Pride & Prejudice as feminist bombast

Ohhhhhh….I knew it. I KNEW it. I knew that if anyone tried to make yet another version of Jane Austin’s Pride and Prejudice after the definitive and superb A&E version starring Colin Firth and Jennifer Ehle, it would come a stinker!

And now, Charlotte Allen confirms my worst fears!

Not only is there little electricity between the two leads, even when McFadyen makes like Heathcliffe with Knightley out on the moors…but the filmmakers have done it again: They cannot make a historical movie with a female heroine without turning said heroine into a proto-Third Wave feminist. Knightley never looks or acts period for a single second, although she bravely mouths many of Jane Austen’s lovely and graceful sentences. One clue to what’s wrong: A la Reese Witherspoon in the recent Vanity Fair, Knightley hardly ever dons a bonnet, although head-coverings were de rigeur back then for young ladies venturing out of their own parlors.

No, No, No, NO!!! Darcy and Elizabeth do not SNOG ON THE MOORS! They spar, they dance, they seethe, they tease, they misunderstand and misjudge, they eventually fall in love but they NEVER SNOG ON THE MOORS!

Lizzie Bennet is the prototypical strong female – she does not need to be made into an castrating uber-feminist!

Damn all film-makers and actors under the age of 45!

Do yourself a favor: ignore this teenfest and rent for yourself The outstanding, 4-hour A&E presentation of Pride & Prejudice from 1996! Make yourself a cup of tea (even if you’re a guy) and sit back and enjoy this film which took great pains to get everything about the era JUST RIGHT…you’ll lose yourself in Elizabeth Barrett’s fine merry eyes and composed mien, and Darcy’s dark-eyed social dis-comfort.
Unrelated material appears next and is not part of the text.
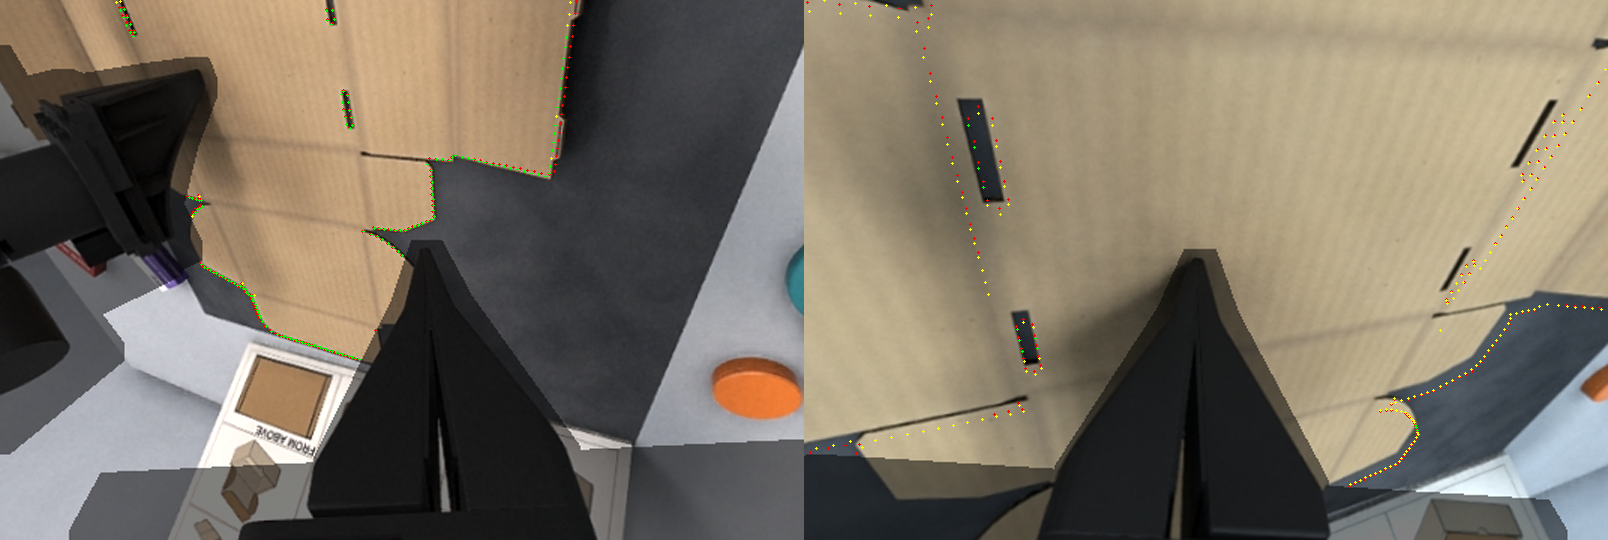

You’ll want to learn all the intricate steps to Mr. Beverage’s Maggot and dance it when no one is looking. You’ll laugh at Mr. & Mrs. Bennett, scowl at Lydia, cringe at obsequious Mr. Collins, cower and laugh in fascination at Lady Catherine and finally root, root, root for Darcy, one more time!

And you will feel EVER so satisfied when the thing is over – and you’ll find yourself wanting to wander over to to recapture it.

About Elizabeth Scalia
  • Dilys

    Don’t bother to rent it; BUY THE SET. NOW.

    And it must be the version recommended by The Anchoress.

    Doughty old guys have been driven to read Austen by being introduced to this version. Yorkshire pudding for the soul.

  • TheAnchoress

    Absolutely, Dilys! My hubby will sit and watch this with me. BUSTER has watched it twice, both times telling me he really wasn’t watching it!

    Sigh…it’s one in the morning…maybe I’ll just watch part I!

  • tracey

    Oh, sigh and swoon, that Colin Firth! I don’t know who this duuude is who’s playing Darcy now, but he’s just all WRONG! There’s absolutely nothing swoony about him a’tall. He looks like he’s just played Pinocchio and forgotten to take off the nose putty.

    And Pinocchio just never did it for me.

  • Julie D.

    I’m always afraid to watch movies or series based on books that I love but I’m going to put your recommendation on our “must watch”. (that’s just how much I trust you!) :-)

  • Anne B

    Dittoes, Anchoress. As far as I’m concerned they should forbid all remakes of P&P for the next twenty years (minimum) because Colin Firth OWNS the role of Mr. Darcy. In fact all the casting in that production was magnificent – Julia Sawalha as Lydia (something like 27 years old when she played the role but she got the giddy, thoughtless, airheaded teenager down perfectly), the cringe-inducing Mrs. Bennet and the sardonic Mr. Bennet – all he had to do was raise his eyes from his book, to look at his wife, and you could almost hear the shiv being sharpened. No; nobody’s going to do better than that for a long, long time, and it sounds like the current lot didn’t even try.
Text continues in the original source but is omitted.